JKRowlingIsMyQueen · 28/09/2020 19:05

I just heard about the students in Manchester who are not allowed to leave their dorms.

Why on earth is this allowed to happen? So the rest of us who are not students are allowed to get pissed in a pub, get on a plane and travel abroad and back etc., but if you are a student you are not allowed to LEAVE your dorms?

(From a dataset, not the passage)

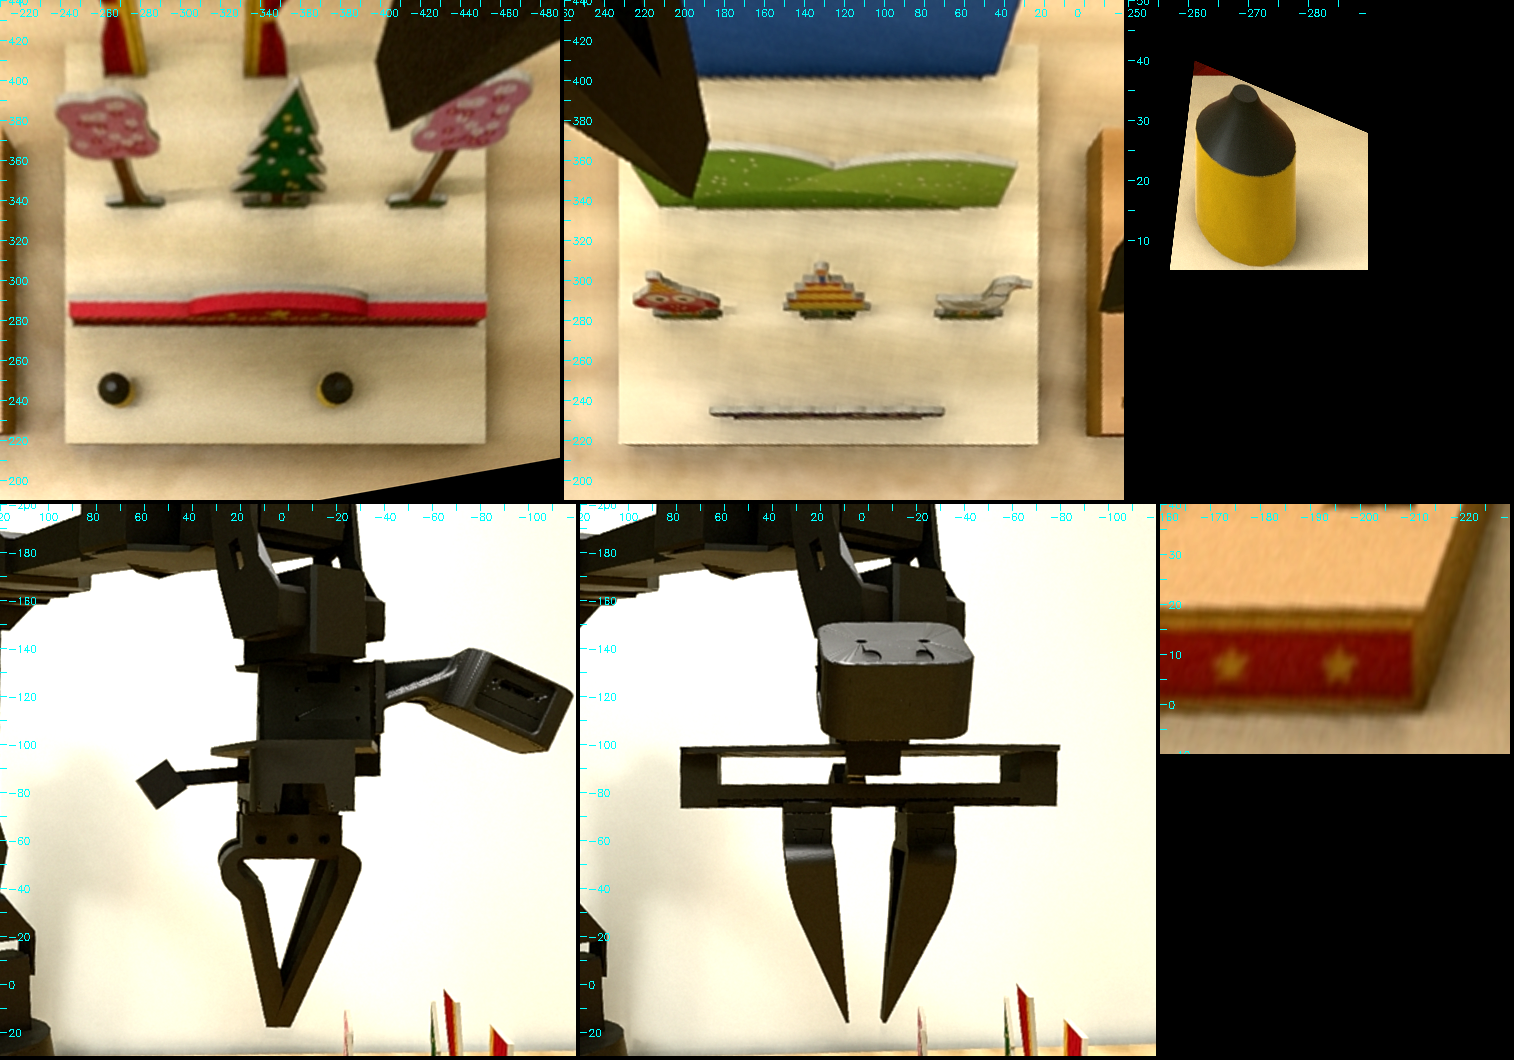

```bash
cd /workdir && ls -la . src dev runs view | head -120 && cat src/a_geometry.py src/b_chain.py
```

What science are these kind of rules following? The science of Boris needing more ammo to blame young people for spreading the virus?

I'm losing hope.

OP posts:
XingMing · 28/09/2020 20:29

I can't believe the number of conspiracy theorists discerning ulterior motives where there aren't any. I know, "Just because you're paranoid, it doesn't mean they aren't out to get you"...

It's a virus. It won't answer to reason or whim. But faced with a cohort of several thousand basically healthy young people, it's going to rip through, and the result is the DESIRED herd immunity. Students are the perfect population to allow the viral wave to affect. They have little to do with the main population and most will not suffer any serious consequences.

Zxyzoey31 · 28/09/2020 20:30

It is awful. I can't believe anybody could consider this a humane or sensible option. It is lazy thinking with poor planning.

A new fresher locked in a tiny room by themselves hundreds of miles away from any family or friends. Not even allowed to walk outside. There is a real risk of tragedy.

catlovingdoctor · 28/09/2020 20:31

Absolutely rolling my eyes at all the boomers isolating in their own comfortable homes, often with gardens, who are quite happily advocating locking all these students up in shared, generic flats which they've only just moved into.

xtinak · 28/09/2020 20:32

Really not ok with it.

HesterShaw1 · 28/09/2020 20:32

Well yes @XingMing, I actually agree with you in principle there

However a bit more honesty from the government and the universities about it would be a good start! They can't keep pretending that Covid is uniformly lethal and yet purposely allow students to become a kind of herd immunity reservoir.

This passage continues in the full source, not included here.